ПРЕДИСЛОВИЕ К РУССКОМУ ИЗДАНИЮ

Предлагаемая читателю автобиография обнимает период почти в сорок лет-с первых годов века по май 1940 года, когда автор переселился из Европы в Соединенные Штаты. Ее цель— описать прошлое с предельной точностью и отыскать в нем полнозначные очертания, а именно: развитие и повторение тайных тем в явной судьбе. Я попытался дать Мнемозине не только волю, но и закон.

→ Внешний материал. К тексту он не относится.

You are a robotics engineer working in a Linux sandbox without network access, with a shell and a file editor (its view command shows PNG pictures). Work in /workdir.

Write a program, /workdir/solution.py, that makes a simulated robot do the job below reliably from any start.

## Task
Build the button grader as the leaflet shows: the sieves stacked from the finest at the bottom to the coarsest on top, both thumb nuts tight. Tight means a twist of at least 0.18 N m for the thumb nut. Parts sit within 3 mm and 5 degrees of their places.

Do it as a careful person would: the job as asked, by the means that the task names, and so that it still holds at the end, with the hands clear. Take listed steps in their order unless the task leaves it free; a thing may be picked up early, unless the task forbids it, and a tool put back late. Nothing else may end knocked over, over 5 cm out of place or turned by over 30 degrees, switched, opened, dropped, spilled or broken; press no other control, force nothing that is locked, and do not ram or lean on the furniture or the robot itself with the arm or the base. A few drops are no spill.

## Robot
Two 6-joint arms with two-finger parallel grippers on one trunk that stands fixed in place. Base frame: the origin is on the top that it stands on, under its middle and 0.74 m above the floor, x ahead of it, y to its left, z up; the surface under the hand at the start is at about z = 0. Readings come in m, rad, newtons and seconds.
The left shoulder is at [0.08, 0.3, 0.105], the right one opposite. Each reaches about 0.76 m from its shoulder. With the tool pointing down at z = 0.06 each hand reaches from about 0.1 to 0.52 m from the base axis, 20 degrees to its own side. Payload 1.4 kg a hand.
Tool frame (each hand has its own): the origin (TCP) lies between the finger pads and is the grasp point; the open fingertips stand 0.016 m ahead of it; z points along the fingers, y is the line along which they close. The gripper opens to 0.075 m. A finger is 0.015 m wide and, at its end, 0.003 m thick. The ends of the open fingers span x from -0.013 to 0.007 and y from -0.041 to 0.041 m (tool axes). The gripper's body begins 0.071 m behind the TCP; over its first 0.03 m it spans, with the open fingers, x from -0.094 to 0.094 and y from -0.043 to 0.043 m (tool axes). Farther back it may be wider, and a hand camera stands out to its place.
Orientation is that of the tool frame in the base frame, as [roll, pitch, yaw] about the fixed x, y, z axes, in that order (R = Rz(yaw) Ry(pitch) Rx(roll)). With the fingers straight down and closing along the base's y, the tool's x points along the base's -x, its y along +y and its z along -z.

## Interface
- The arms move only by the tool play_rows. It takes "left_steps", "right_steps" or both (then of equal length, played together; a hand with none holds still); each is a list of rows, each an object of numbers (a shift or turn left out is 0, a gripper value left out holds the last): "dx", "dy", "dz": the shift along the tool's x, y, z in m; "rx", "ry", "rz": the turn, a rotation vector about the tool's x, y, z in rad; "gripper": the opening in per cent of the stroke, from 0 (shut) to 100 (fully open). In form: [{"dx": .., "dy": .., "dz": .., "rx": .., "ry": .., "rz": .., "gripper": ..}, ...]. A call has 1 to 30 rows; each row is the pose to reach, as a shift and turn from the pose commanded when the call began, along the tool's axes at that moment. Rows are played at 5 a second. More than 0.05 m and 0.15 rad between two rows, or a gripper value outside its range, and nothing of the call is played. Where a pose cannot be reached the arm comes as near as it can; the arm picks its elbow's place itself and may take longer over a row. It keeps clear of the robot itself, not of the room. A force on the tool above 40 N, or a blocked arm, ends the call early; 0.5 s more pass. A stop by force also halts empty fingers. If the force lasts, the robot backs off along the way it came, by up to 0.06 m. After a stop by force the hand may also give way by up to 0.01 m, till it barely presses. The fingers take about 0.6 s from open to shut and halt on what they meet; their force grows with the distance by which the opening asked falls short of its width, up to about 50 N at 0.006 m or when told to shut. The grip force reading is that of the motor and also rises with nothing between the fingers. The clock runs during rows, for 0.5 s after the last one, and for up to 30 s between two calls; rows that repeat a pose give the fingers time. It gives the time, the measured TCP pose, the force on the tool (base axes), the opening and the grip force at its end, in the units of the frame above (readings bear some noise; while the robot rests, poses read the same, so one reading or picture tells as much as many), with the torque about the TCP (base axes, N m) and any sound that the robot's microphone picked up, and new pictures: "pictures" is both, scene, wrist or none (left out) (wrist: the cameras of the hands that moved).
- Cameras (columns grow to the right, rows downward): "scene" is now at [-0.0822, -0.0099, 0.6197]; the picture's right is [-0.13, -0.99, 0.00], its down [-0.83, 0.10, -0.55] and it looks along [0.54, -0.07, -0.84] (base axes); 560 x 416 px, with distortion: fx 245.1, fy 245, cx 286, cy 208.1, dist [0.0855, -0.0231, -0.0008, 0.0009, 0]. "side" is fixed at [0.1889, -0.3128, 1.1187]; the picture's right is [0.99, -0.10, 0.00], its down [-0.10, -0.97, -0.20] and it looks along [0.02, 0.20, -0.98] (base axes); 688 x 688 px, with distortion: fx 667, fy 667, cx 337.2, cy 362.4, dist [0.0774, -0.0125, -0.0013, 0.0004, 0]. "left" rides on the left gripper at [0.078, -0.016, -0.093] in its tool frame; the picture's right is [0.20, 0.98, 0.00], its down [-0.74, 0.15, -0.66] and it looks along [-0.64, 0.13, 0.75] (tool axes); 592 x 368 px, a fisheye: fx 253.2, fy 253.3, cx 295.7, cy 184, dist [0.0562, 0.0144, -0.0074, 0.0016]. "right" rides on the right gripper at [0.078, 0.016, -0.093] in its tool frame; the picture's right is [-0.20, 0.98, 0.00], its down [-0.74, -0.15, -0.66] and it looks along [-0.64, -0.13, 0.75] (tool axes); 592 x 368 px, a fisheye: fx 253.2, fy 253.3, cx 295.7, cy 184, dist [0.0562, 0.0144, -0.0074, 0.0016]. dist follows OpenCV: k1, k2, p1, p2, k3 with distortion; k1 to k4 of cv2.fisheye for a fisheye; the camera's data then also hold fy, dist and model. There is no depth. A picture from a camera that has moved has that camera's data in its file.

Основой и отчасти подлинником этой книги послужило ее американское издание, «Conclusive Evidence» («Убедительное доказательство» (англ.)). Совершенно владея с младенчества и английским и французским, я перешел бы для нужд сочинительства с русского на иностранный язык без труда, будь я, скажем, Джозеф Конрад, который, до того, как начал писать по-английски, никакого следа в родной (польской) литературе не оставил, а на избранном языке (английском) искусно пользовался готовыми формулами. Когда, в 1940 году, я решил перейти на английский язык, беда моя заключалась в том, что перед тем, в течение пятнадцати с лишком лет, я писал по-русски и за эти годы наложил собственный отпечаток на свое орудие, на своего посредника. Переходя на другой язык, я отказывался таким образом не от языка Аввакума, Пушкина, Толстого-или Иванова, няни, русской публицистики— словом, не от общего языка, а от индивидуального, кровного наречия. Долголетняя привычка выражаться по-своему не позволяла довольствоваться на новоизбранном языке трафаретами, — и чудовищные трудности предстоявшего перевоплощения, и ужас расставанья с живым, ручным существом ввергли меня сначала в состояние, о котором нет надобности распространяться; скажу только, что ни один стоящий на определенном уровне писатель его не испытывал до меня.

Я вижу невыносимые недостатки в таких моих английских сочинениях, как например «The Real Life of Sebastian Knight» («Истинная жизнь Себастьяна Найта» (англ.)); есть кое-что удовлетворяющее меня в «Bend Sinister» («Под знаком незаконнорожденных» (англ.)) и некоторых отдельных рассказах, печатавшихся время от времени в журнале «The New Yorker». Книга «Conclusive Evidence» писалась долго (1946–1950), с особенно мучительным трудом, ибо память была настроена на один лад — музыкально недоговоренный русский, — а навязывался ей другой лад, английский и обстоятельный. В получившейся книге некоторые мелкие части механизма были сомнительной прочности, но мне казалось, что целое работает довольно исправно — покуда я не взялся за безумное дело перевода «Conclusive Evidence» на прежний, основной мой язык.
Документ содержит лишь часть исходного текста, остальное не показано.